Демоническое — это нечто бессодержательное, скучное. Так как в связи с внезапным я привлек внимание к проблеме эстетического представления демонического, мне хотелось бы теперь еще раз вернуться к этому же вопросу. Как только демона наделяют речью и собираются теперь представить его художнику, которому необходимо решить такую задачу, нужно ясно осознавать все эти категории. Он знает, что демоническое по сути своей мимично; внезапного, однако же, он не может добиться, поскольку этому мешают реплики. Он не станет заниматься жульничеством, стараясь сделать вид, будто благодаря внезапному и отрывистому выкрикиванию отдельных слов он в состоянии добиться истинного впечатления. Потому он совершенно правильно избирает нечто прямо противоположное, то есть скучное. Непрерывность же, которая соответствует внезапному, — это то, что можно было бы назвать "неумиранием". Скука, неумирание — это как раз и есть непрерывность внутри Ничто. Теперь число, приведенное в народном сказании, можно понять несколько иначе. Три тысячи лет подчеркиваются здесь не в плане внезапного; вместо этого весь этот огромный промежуток времени вызывает представление о мрачной пустоте и бессодержательности зла. Свобода спокойно пребывает в непрерывности, противоположность этому — внезапность; однако противоположность будет заложена и в самом таком спокойном пребывании, вызывающем представление о человеке, который выглядит так, будто он уже давно умер и похоронен. Художник, понимающий все это, тотчас же убедится в том, что, найдя правильный способ представить демоническое, он вместе с тем нашел и подходящее выражение для комического. Комического воздействия можно добиться совершенно тем же способом. Если удерживать на расстоянии все этические определения зла, используя тут только метафизические определения пустоты, у нас останется лишь тривиальное, которому нетрудно придать комический аспект .

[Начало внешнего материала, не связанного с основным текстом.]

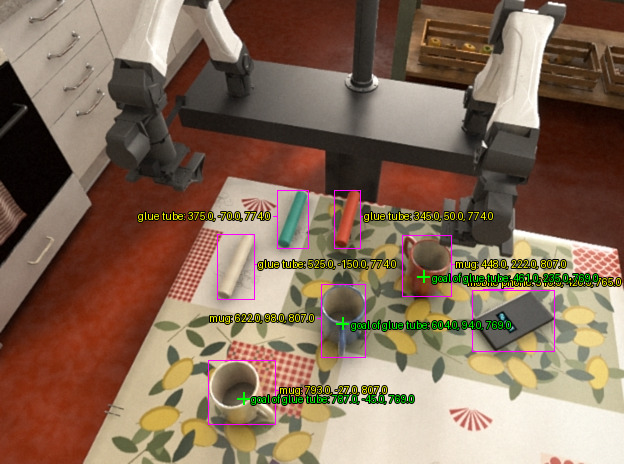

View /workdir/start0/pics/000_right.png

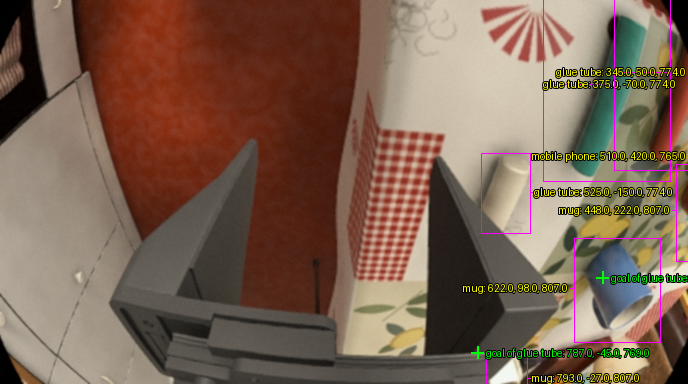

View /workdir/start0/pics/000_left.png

Бессодержательное, скучное означает опять-таки нечто закрытое. В отношении к внезапному рефлектирующее определение закрытого обращено в направлении к содержанию. Если теперь я включу сюда определения "бессодержательного", "скучного", то в рефлексии это будет связано с содержанием, тогда как закрытое с формой, которая соответствует этому содержанию. Таким образом, все понятийное определение оказывается замкнутым и завершенным; ибо формой бессодержательного как раз и оказывается закрытость. Следует постоянно помнить о том, что, в соответствии с предложенным мною речевым употреблением, человек не может быть закрыт в Боге или в добре, поскольку такая закрытость означала бы как раз величайшее расширение и величайший охват. Потому, чем определеннее развита в человеке совесть, тем более он широк, даже если в остальном он закрывает себя от всего мира.